Maranamass movie review
Cast: Basil Joseph, Rajesh Madhavan, Babu Antony, Suresh Krishna, Siju Sunny, Anishma Anilkumar
Director: Sivaprasad
Star rating: ★★★
The fact that actor-writer-director Basil Joseph and actor-producer Tovino Thomas are thick as thieves is well-known among cinephiles. The two work together professionally quite often and if Basil gave Tovino a superhero in Minnal Murali, it’s now the turn of Tovino to give Basil a comical sigma male in Marannamass.

The premise
A serial killer who’s killing elderly men and then stuffing the state’s famed Poovan banana in their mouth is causing havoc in Kerala. Dubbed the ‘Banana Killer’, he has created fear among people, and the villagers of Vallikkunnu are no exception. The movie reveals early on who the killer is and why he is hell-bent on murdering old men (childhood trauma), and how he finds his victims. Now, while the police are searching for the Banana Killer, another man is creating a major nuisance in the village itself – Luke PP (Basil Joseph), the hero of this film. The police arrest him believing he is the serial killer, but unfortunately for them, he’s not.
Proudly branding himself a sigma male, Luke is a new-age YouTuber cum influencer who goes out of his way to expose people’s dirty secrets with not a malicious intention but to clean up society. If he pulled out the porn search details of the panchayat head and plastered it in the village, he also placed the local police station up for sale on OLX as he didn’t find the cops doing their work. Fed up with his antics, the entire village pools in a sum of ₹16 lakhs to send him packing to Czechoslovakia to get rid of him. The last straw for Luke is when Luke’s girlfriend Jessie (Anishma Anilkumar) breaks up with him because of his inability to take life seriously. Luke is all set to win her back somehow when a bus journey Jessie is on adds a major twist to the story. One night, Jessie heads back and finds herself on the bus with Luke, Jikku (driver), Aruvi (bus conductor), an elderly man, and a stranger.
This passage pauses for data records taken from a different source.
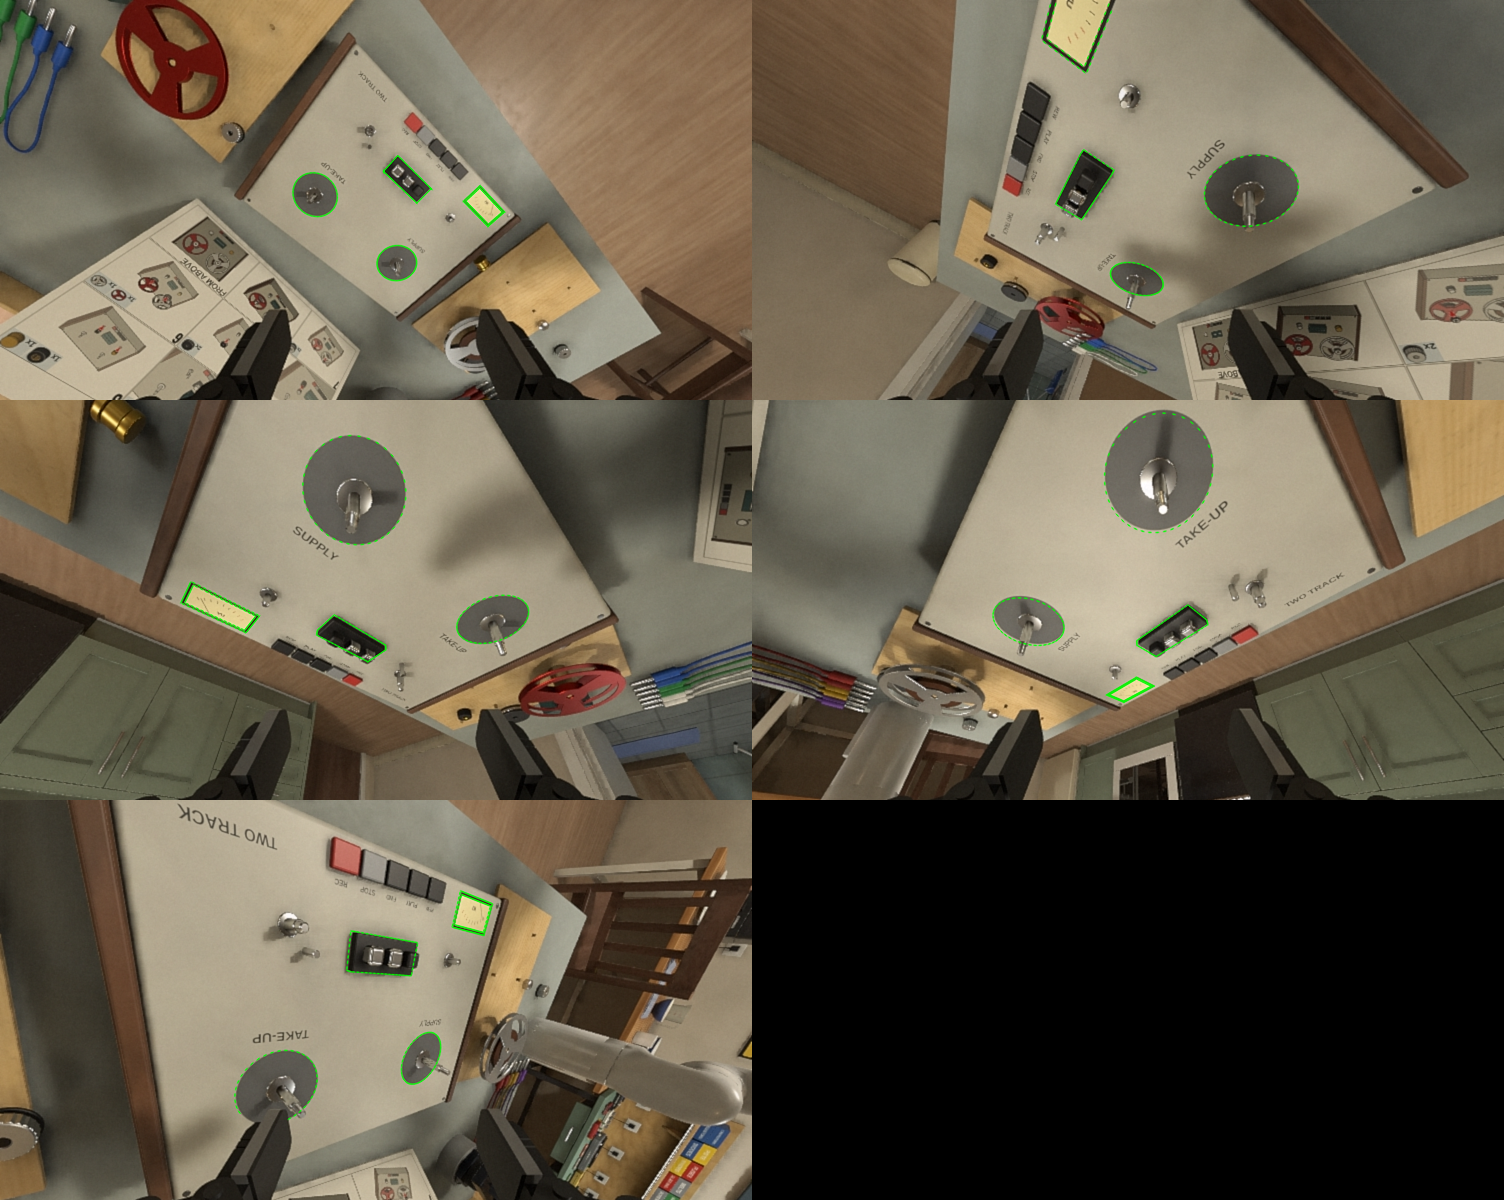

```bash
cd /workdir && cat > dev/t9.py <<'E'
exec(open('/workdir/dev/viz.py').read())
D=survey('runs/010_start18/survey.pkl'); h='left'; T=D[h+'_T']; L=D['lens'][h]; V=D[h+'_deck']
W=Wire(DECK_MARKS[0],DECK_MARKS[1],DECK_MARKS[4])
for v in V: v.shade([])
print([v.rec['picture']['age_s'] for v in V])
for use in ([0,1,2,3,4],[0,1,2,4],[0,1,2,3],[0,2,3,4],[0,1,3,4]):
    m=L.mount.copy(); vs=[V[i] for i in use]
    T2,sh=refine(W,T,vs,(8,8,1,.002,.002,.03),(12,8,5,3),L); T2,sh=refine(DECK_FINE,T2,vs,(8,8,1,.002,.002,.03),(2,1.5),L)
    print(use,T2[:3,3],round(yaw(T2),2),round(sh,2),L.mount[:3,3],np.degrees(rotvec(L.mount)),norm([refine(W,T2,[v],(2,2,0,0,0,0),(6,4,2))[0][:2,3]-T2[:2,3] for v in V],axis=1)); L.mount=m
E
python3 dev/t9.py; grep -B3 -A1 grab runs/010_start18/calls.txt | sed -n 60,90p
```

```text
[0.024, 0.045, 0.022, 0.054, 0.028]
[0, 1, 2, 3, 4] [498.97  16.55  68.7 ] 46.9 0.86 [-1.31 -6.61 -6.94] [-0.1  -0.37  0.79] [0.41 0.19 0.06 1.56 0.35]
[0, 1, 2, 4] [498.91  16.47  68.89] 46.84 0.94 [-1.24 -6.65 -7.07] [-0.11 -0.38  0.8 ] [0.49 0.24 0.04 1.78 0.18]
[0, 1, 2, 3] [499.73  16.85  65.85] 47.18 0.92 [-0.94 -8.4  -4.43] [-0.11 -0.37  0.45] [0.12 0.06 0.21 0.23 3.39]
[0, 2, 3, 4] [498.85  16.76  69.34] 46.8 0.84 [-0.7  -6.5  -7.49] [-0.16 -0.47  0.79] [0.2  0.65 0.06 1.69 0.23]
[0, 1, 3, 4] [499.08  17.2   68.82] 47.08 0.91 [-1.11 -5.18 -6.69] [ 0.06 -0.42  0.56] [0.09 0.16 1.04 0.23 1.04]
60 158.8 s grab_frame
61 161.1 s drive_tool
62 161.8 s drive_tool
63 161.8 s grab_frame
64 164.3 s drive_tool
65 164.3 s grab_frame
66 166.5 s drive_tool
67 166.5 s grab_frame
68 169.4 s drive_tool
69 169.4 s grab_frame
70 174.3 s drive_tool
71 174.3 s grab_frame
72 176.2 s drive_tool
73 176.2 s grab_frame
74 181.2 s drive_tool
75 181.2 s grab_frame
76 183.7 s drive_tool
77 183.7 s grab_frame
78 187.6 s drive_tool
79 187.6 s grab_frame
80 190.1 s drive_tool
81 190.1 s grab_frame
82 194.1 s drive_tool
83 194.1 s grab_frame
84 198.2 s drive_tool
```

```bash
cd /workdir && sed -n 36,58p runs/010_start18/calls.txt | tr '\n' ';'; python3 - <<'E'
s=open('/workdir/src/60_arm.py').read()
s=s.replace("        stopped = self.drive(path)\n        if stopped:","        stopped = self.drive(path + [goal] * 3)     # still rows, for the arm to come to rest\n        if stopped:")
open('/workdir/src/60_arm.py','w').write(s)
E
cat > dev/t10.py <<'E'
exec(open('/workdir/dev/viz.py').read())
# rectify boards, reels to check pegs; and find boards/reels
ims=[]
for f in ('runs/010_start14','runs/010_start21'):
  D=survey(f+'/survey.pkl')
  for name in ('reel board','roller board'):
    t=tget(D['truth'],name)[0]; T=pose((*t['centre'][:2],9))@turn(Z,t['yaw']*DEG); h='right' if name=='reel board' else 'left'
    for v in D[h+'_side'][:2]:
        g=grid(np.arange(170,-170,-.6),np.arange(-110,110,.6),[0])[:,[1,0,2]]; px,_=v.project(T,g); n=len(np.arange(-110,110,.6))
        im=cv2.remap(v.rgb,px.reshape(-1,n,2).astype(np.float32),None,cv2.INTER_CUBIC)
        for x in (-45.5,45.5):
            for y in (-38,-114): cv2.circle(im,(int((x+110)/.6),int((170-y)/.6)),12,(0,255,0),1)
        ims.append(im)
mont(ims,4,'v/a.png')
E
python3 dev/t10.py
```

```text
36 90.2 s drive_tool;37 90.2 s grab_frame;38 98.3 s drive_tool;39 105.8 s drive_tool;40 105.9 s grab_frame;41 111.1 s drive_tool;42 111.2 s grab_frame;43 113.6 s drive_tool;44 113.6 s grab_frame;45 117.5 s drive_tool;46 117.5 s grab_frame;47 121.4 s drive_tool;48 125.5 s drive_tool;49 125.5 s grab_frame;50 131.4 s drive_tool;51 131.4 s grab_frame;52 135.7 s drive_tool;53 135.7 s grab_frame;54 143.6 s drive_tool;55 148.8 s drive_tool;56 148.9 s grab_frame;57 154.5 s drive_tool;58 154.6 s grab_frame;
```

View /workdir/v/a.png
And it is this bus ride they are on that the entire story unfolds.
What works for Maranamass
In recent times, Basil Joseph has been striving to push himself out of his comfort zone (think Ponman, Praavinkoodu Shappu, Nunnakuzhi) and get into the skin of really offbeat characters. Luke PP is one of those roles that uses Basil Joseph’s ability to pull off comedy and adds the Gen Z Sigma male who struggles to pull it off despite his flashy clothes, blonde hair, and faded haircut.
Basil has pulled off Luke in style, but it has been ably aided by the other actors, namely Rajesh Madhavan, Suresh Krishna, Siju Sunny, Babu Antony, and Anishma Anilkumar. Each of them has delivered a truly note-worthy performance and the on-screen chemistry between the scenes lights up even when the dialogues don’t.
In Maranamass, debutant Sivaprasad, who has co-written the film with Siju Sunny, gives us a dark comedy centred around Luke. Most of the comedy in the film, though, is of a slapstick nature and often situational, with heavy pop culture references to elicit laughs. In one instance, the trend of pre-wedding photoshoots is spoofed with a ‘save the date’ photoshoot at a graveyard, and in another, a cop is called Tiger sir because he carries around a Tiger balm in his hand. You get the drift by now. Not all these scenes want to make you laugh and this is due to the inconsistencies in the screenplay that the second half lags.
Each of the key characters has been given interesting quirks to keep alive the narrative, which hits speed breaks ever so often, like the bus journey that Luke and Jessie are on. Produced by Tovino Thomas, Maranamass is, for the most part, an enjoyable, fun ride that’s filled with mayhem.